Este foi,
talvez, um dos livros de que mais gostei em 2018. Descobri-o através de um blog
literário (Ler-te) a que fui parar por acaso - muito antes de pensar em escrever estas
linhas - e a partir daí percebi que a melhor forma de encontrar novos livros e
autores passaria mais pela esfera virtual, do que por assediar amigos e
conhecidos para que me dissessem o que estão a ler (ou o que tinham lido
recentemente que mais gostassem) ou por me sujeitar à ditadura dos escaparates,
onde um livro com uma dúzia de meses já não é novidade e fica relegado para o
fundo das prateleiras, ofuscado pelos autores sensação do momento, que se valem
muito mais da qualidade do marketing, do que do seu conteúdo.
Esta é a noite mais triste, porque me vou embora e não volto mais. Amanhã de manhã, quando a mulher com quem vivo há seis anos for de bicicleta para o trabalho e os nossos filhos forem jogar a bola no parque, porei algumas coisas num saco de viagem, sairei discretamente de casa, na esperança de que ninguém me veja, e apanharei o metro para casa de Víctor. Aí, e por tempo indeterminado, dormirei no chão do quarto minúsculo que ele gentilmente me ofereceu, ao lado da cozinha.
Assim
começa a história. É um livro relativamente pequeno (115 páginas), mas
carregado de intensidade, de significado em muito do que ali se escreve e
analisa. Não sei se terá algum cunho autobiográfico - pessoalmente parece-me
ter reflexões tão autênticas, tão genuínas que dificilmente terão saído de outra fonte que não o pensamento vívido, sentido na primeira
pessoa - mas trata-se de um retrato maravilhoso de um homem que faz
uma incursão pela sua vida - pessoal, relacional, emocional - enquanto pondera
as razões para sair ou ficar na relação em que se encontra.

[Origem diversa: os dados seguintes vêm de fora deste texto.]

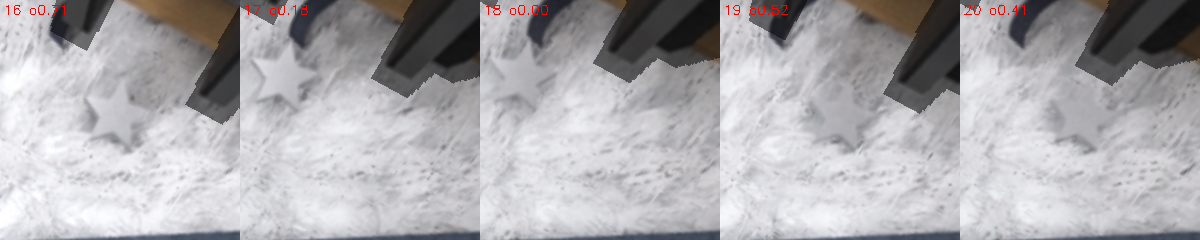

Talvez devesse ficar impressionado com o facto de não me ter apegado às coisas, de me sentir suficientemente solto e livre para me ir embora amanhã. Mas estou livre para fazer o quê? De certeza que a liberdade suprema é escolher abdicar da liberdade em nome das obrigações que prendem uma pessoa à vida - envolver-se.
Conheço
poucas relações perfeitas - na verdade, as únicas que se aproximam desse
conceito terrível são aquelas que apenas conheço ao longe - pelo que há todo um
conjunto de lugares (dentro da relação e fora dela) mais ou menos comuns, mas
nem por isso menos complexos, que o autor percorre connosco ao longo da sua
minuciosa e aturada reflexão.
Esta noite, a minha emoção predominante é o medo do futuro. Sempre é melhor, por assim dizer, ter medo das coisas do que estar entediado com elas, e a vida sem amor é um longo tédio.
O tom é
todo ele bastante duro, por vezes amargo, cáustico - mas também é disso que a
vida é feita, e se pensarmos que podemos fugir disso, é melhor que nos
preparemos para toda uma vida em fuga - ao mesmo tempo que consegue ser cândido
e absolutamente surpreendente na forma como coloca e nos apresenta um conjunto
de questões sobre o tema, sobre a vida, sobre a sua vida muito particular.
Ser capaz de suportar a nossa própria mente, de esperar até que a tempestade interior de pensamentos intoleráveis se dissipe, deixando-nos a contemplar os destroços - é um estado de espírito invejável.
O livro
não termina como eu gostaria - não vou desencadear um spoiler alert,
pelo que me abstenho de comentar esta pequenina parte, trata-se de meia página,
não mais do que isso - mas todo ele é um deleite, ainda que por vezes incómodo
e doloroso.
Foi a minha avidez por mais vida que provocou tudo isto, e nós somos criaturas ávidas, um saco de desejos insistentes. O bom senso diz-nos que não precisamos de seguir todos os nossos impulsos, de conquistar todas as mulheres que nos agradem. Mas calculo que se possa andar atrás de algumas delas, sem nunca saber de antemão que maravilhas nos podem estar reservadas.